Before beginning his ministry, Abishabis separated himself from the Cree and the HBC employees. (Note: A person named Wasetck, Wasitay, Wasitek, or Wasiteck—translated as "the Light"—may have accompanied Abishabis on this journey, and records from the James Bay area describe two men in Abishabis's ministry. Records from York Factory and Severn House only describe Abishabis.) Upon his return, he stated that he had traveled to the sky to a place where he received blessings and information, including the deity's physical features. Using a syllabic writing system, introduced to the Cree people by Methodist missionary James Evans, Abishabis and his associates created texts, charts, and pictographs with lines drawn upon wood or paper. Academics have given several explanations for what these lines depicted. Lee Irwin writes that they were seen as paths to heaven and hell; Philip H. Round said they were used to determine the will of spirits, allowing the Cree to purify themselves. Norman Williamson writes that the role of Abishabis's revelations was to determine possible futures for the Cree people; Timothy E. Williamson said the writings included warnings against adopting European customs and promises of meat on Earth and rewards in heaven for following these teachings. Abishabis taught his followers his technique so that they could create their own paths. He also claimed to have received a book from God called Tracks to Heaven.

Abishabis's group was probably monotheistic, believing in a self-existing creator of the world. Their deity was distant from the group and difficult to approach. Methodists described Jesus to the Cree as an intermediary between humans and God, allowing humans to make requests to their deity. Abishabis used the Methodist teachings as a foundation for the Cree to communicate with their own deity. His followers observed the Sabbath, sang psalms, and painted books.

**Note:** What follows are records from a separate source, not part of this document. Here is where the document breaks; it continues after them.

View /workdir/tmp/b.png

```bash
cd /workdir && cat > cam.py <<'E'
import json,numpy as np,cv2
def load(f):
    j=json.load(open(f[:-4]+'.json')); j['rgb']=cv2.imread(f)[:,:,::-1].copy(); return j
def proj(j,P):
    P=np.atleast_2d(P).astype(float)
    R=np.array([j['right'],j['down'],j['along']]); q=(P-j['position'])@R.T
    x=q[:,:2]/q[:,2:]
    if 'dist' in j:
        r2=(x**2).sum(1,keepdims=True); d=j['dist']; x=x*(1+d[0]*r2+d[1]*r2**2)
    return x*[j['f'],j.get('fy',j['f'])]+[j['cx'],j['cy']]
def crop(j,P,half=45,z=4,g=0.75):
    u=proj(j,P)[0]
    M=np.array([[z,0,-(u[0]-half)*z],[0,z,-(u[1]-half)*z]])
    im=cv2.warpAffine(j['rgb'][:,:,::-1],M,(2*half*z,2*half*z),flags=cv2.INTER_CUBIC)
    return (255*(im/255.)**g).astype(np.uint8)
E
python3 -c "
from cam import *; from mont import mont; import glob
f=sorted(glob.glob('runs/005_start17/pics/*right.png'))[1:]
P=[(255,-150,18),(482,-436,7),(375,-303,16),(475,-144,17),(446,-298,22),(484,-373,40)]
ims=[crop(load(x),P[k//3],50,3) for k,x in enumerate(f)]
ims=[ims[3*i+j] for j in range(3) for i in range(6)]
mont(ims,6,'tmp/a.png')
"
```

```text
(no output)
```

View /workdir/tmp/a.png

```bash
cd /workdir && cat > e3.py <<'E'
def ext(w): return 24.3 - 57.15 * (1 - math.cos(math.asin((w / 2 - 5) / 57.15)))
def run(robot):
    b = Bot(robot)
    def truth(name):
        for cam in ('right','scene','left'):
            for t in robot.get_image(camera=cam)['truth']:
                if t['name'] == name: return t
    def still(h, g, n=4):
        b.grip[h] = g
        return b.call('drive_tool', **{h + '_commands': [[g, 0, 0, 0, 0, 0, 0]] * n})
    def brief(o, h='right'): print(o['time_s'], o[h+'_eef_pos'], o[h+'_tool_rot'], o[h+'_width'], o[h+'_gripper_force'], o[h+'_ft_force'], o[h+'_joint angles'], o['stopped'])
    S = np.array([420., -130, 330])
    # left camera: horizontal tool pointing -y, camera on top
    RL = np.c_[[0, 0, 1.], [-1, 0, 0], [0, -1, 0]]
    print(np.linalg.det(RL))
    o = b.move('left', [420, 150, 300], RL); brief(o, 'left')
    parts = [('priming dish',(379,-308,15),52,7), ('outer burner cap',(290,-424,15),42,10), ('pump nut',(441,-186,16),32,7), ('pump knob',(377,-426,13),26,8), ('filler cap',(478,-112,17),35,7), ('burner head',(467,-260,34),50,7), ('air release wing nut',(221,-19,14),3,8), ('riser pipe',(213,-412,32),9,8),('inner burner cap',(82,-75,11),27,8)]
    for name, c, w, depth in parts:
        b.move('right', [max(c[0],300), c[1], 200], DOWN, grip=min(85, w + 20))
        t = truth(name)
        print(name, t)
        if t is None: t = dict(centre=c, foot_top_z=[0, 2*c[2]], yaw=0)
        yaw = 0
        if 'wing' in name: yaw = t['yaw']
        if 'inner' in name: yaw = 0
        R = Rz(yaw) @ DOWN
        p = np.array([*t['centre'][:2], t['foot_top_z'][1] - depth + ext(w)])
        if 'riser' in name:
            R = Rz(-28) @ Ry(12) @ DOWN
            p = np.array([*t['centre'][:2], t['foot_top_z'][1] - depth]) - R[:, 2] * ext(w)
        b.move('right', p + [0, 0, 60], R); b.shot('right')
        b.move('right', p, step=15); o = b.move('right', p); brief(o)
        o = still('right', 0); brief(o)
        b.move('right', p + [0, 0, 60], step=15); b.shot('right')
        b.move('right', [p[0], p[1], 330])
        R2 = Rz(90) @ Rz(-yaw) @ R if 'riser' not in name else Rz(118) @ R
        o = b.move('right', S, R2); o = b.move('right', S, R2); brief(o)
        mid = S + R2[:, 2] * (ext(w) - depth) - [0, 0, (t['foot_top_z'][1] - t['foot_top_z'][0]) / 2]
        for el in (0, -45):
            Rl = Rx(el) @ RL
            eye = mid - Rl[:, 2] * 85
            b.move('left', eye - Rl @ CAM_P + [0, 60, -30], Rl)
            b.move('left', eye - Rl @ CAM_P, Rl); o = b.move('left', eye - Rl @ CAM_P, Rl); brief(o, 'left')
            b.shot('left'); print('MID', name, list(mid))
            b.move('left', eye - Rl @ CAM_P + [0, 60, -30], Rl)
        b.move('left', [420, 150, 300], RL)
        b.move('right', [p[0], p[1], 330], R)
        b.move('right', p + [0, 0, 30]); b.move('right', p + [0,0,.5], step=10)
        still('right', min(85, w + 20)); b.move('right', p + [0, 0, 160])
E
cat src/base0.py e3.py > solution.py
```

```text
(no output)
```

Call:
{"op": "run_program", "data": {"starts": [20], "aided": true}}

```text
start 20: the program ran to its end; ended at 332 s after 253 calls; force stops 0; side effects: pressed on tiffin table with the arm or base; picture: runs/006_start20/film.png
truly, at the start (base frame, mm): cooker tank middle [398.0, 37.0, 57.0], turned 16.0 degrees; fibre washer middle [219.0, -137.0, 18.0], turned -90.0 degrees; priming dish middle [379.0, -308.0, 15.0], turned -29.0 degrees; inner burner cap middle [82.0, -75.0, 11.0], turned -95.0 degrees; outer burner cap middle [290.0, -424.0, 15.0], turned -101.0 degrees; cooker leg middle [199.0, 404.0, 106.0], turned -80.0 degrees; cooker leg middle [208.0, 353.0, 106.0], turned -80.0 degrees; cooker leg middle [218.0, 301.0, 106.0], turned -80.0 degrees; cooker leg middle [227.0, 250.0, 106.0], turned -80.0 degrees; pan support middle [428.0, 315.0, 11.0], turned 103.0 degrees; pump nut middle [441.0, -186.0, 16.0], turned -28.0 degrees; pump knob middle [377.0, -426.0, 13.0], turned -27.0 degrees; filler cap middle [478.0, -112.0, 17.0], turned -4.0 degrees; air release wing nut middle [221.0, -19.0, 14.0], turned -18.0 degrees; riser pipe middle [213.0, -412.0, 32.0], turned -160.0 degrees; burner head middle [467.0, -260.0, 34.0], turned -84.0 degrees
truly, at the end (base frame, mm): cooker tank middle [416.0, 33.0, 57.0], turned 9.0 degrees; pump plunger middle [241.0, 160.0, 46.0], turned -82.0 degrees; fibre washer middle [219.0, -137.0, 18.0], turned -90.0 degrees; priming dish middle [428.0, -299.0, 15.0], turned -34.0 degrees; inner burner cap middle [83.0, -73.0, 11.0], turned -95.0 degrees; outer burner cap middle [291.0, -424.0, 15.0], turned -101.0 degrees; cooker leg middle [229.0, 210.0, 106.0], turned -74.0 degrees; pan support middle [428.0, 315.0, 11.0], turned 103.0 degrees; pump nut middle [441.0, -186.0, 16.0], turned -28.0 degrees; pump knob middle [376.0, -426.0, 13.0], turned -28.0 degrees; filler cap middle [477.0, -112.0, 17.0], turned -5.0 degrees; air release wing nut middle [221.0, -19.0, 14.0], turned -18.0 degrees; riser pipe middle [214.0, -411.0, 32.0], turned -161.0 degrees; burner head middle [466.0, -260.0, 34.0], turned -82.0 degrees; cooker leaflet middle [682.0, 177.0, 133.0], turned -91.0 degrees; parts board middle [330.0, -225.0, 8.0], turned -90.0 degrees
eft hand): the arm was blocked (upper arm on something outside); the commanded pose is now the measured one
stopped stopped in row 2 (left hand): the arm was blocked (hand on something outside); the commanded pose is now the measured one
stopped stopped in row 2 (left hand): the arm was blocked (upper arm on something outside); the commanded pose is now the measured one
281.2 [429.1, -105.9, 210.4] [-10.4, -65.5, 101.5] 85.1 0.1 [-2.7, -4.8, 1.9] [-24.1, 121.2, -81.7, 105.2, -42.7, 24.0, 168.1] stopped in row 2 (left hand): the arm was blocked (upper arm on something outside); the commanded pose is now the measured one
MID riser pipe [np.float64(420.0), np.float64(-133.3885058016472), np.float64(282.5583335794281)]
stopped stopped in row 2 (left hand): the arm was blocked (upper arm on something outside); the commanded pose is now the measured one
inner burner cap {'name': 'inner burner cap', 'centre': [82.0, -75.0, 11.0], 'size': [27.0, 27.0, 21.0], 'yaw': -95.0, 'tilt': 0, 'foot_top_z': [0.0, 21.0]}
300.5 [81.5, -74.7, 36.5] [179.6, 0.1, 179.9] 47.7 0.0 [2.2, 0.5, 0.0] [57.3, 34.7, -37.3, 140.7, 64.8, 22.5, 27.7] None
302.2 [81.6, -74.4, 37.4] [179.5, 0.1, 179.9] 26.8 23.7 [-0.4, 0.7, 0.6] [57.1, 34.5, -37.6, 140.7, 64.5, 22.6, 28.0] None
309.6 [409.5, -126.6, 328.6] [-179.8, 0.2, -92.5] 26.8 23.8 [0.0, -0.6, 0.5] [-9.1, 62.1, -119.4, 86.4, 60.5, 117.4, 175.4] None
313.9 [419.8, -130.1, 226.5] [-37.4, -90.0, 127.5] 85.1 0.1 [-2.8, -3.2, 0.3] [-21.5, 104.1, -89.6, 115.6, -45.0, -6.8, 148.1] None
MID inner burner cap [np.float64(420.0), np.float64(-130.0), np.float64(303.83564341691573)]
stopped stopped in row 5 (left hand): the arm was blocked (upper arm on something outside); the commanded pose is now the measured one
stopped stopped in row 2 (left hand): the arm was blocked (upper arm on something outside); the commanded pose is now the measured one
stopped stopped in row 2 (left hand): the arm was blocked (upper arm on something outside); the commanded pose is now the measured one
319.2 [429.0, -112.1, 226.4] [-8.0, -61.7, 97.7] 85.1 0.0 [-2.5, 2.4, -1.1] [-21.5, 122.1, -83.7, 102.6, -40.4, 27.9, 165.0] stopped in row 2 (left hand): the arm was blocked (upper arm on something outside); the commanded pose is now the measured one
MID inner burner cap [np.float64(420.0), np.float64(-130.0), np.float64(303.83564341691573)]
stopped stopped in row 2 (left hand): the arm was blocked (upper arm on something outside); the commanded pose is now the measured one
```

Some sources state that Abishabis referred to himself as Jesus. Norman Williamson states that this was probably rhetoric from the Methodists, and that instead Abishabis claimed that Jesus had led his spiritual journey. Abishabis's followers did not deify him and considered his teachings to be revelations of God's will. They believed that the spirits called upon the Cree to recognise the leader as a prophet, replace the Methodist missionaries' books with religious texts created by Abishabis and his associates, and return to their pre-colonisation customs. Abishabis claimed that he was the "High Priest of the Tribe"; Norman Williamson stated that Abishabis's ministry was successful because he was the first person to declare himself a Christian leader among his Cree community. This allowed them to open themselves up to the possibility of a Cree person leading their Christian theological teachings. Round said that the religion's success stemmed from merging Christian ideas with the familiarity of the Cree writing system, which promised Cree empowerment.

==Legacy==
Followers continued to adhere to Abishabis's teachings in the winter following his death, particularly among Indigenous people who were inland and unaware that he died. The HBC and the Methodist church persecuted Abishabis's followers to eliminate this religious practice. A woman and a boy spread Abishabis's teachings to the Albany Cree community; upon their discovery by the Methodists, they were forced to put their relics of Abishabis's teachings into a bonfire that was attended by Cree people and HBC employees.

Hargrave sent a report to the British government in London; their response praised Hargrave's efforts to have Abishabis killed. In February 1844, a Methodist missionary named George Barnley reported that the Cree people in Moose Factory were still under the influence of the religious teachings, which had also spread to Cree people in Eastmain. In May 1844, Governor George Simpson stated that enthusiasm for the teachings in the northern parts of his territory ended with Abishabis's death. Followers began to conceal their faith when the influence of the HBC increased and as its workers showed disapproval of this interpretation of Christianity. Other followers slowly disavowed Abishabis's teachings and destroyed materials that were inspired by him.

In 1930, anthropologist John Montgomery Cooper reported that Cree people in Moose Factory had passed down oral stories about the movement. The Cree in Moose Factory stated that Abishabis had introduced Christianity to them.